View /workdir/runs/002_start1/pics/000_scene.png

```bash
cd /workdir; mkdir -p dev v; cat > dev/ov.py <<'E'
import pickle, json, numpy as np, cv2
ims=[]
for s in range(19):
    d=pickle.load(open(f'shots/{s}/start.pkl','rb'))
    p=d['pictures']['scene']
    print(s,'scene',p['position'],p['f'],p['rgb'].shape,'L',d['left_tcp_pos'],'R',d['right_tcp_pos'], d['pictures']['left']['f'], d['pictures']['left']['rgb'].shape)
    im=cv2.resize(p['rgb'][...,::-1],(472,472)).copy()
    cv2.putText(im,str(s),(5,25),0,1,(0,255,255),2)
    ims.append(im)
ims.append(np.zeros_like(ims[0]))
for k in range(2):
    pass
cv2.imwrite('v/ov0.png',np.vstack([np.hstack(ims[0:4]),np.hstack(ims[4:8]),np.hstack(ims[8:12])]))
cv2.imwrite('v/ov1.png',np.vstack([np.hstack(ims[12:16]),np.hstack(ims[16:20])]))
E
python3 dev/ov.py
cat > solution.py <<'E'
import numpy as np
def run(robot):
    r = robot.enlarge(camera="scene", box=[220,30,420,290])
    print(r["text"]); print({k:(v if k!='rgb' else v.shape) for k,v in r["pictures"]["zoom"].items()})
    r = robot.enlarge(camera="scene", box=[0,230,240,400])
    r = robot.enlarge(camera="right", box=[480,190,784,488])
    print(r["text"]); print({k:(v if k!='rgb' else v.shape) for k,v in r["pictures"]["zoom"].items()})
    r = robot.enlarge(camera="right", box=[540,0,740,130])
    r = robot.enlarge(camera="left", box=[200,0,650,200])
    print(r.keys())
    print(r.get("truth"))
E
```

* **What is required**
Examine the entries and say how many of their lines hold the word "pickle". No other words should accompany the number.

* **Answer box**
2